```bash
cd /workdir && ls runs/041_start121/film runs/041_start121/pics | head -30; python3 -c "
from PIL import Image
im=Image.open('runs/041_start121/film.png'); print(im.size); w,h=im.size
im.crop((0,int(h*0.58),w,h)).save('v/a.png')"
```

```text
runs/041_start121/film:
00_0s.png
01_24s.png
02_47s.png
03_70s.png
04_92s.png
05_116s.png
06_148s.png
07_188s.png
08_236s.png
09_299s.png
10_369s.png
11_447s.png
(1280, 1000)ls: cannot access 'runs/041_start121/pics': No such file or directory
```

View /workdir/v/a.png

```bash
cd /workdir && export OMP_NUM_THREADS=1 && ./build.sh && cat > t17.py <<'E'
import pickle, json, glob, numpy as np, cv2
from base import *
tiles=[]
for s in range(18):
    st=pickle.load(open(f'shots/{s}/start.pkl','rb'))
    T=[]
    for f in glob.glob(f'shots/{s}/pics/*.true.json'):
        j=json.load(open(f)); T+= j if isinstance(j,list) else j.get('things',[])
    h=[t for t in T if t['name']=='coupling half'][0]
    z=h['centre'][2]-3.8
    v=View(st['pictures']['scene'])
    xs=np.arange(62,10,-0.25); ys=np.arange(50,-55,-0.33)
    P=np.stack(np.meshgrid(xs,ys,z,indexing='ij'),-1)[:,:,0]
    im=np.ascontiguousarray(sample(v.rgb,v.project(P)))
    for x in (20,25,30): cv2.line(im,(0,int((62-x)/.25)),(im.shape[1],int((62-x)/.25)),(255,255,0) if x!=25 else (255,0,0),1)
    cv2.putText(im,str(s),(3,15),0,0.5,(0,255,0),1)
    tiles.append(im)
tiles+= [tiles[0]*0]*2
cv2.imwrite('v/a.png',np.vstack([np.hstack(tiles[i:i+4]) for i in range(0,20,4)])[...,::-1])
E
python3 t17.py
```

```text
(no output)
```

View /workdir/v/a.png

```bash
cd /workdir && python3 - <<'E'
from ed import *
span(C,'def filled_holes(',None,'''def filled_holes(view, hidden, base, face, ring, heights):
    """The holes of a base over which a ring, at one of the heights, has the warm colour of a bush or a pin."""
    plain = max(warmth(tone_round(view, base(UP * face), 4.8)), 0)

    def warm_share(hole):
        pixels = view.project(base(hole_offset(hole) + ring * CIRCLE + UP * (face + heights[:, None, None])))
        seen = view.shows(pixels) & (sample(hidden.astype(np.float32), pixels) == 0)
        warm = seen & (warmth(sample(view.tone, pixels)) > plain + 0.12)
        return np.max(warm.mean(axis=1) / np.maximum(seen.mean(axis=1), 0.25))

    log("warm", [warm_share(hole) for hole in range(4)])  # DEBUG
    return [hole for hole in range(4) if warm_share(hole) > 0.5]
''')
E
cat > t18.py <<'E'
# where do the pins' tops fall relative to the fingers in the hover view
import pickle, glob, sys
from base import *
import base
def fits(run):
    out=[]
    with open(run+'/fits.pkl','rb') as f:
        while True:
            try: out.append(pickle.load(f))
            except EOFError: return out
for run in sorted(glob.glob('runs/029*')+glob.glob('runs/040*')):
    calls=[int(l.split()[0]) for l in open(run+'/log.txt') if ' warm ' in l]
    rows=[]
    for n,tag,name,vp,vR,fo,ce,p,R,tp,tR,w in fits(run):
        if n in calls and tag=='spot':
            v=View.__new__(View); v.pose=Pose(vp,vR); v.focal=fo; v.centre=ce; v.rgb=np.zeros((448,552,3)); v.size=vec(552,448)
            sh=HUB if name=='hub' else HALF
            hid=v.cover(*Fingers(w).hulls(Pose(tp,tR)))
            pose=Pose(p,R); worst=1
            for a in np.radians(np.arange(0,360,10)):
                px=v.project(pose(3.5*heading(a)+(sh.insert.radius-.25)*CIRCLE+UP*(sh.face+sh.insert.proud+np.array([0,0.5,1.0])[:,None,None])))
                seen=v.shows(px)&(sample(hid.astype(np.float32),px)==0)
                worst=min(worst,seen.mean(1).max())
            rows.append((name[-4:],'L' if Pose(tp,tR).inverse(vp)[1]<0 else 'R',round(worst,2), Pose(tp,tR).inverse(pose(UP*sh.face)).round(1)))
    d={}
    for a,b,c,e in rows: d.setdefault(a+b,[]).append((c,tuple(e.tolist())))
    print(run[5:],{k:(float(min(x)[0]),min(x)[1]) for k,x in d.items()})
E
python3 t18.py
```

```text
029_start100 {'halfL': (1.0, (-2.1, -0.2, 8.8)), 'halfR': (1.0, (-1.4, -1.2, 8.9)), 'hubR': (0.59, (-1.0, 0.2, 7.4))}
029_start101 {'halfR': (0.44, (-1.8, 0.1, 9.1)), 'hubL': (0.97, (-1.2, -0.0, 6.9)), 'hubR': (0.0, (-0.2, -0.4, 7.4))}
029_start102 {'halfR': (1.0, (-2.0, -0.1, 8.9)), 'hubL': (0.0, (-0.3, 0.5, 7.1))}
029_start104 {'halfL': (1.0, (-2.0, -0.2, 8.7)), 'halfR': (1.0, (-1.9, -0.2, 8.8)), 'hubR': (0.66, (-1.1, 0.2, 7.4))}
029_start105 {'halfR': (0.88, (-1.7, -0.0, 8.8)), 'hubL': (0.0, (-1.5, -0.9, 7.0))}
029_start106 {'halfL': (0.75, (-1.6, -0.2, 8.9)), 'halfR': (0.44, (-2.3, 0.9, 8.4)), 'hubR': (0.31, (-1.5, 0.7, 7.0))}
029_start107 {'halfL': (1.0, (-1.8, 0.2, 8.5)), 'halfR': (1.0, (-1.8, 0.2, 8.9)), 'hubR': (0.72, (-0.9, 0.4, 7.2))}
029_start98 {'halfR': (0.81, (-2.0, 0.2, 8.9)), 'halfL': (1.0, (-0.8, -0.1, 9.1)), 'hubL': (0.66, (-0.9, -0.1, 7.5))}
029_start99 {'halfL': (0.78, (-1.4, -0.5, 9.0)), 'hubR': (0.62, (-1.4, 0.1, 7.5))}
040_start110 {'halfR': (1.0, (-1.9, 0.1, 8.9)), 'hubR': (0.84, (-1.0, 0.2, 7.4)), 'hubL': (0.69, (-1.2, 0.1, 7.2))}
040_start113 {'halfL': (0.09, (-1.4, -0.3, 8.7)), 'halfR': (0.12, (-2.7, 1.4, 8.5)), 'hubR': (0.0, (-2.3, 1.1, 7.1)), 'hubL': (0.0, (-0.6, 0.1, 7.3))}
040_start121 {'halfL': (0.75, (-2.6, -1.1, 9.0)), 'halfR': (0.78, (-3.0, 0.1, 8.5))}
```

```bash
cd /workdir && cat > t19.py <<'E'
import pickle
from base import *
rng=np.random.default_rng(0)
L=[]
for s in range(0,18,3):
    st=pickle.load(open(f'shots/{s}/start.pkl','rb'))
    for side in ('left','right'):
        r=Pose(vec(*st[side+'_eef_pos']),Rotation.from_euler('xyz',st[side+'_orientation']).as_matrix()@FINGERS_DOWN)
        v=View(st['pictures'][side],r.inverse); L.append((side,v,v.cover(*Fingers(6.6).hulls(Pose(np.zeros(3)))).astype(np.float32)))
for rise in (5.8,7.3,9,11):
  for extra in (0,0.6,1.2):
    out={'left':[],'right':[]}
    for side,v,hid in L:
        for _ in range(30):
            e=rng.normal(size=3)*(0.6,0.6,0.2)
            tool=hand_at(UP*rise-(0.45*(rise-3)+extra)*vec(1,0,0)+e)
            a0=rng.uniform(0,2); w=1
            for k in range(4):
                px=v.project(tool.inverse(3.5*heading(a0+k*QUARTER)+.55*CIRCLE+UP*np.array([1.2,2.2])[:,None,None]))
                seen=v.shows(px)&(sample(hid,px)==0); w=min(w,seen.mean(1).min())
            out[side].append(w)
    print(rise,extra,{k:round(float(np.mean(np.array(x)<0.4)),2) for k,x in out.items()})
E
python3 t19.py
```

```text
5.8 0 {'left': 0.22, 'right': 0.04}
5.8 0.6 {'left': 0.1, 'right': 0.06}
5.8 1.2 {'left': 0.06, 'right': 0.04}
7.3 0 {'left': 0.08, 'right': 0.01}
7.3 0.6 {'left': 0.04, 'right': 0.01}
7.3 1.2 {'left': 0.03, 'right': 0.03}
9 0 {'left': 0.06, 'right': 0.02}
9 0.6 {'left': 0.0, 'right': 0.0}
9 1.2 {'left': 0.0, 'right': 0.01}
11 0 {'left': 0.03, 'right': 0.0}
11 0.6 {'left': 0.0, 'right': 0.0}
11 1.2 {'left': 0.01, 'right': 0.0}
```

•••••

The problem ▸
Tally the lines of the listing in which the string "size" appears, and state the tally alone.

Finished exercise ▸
3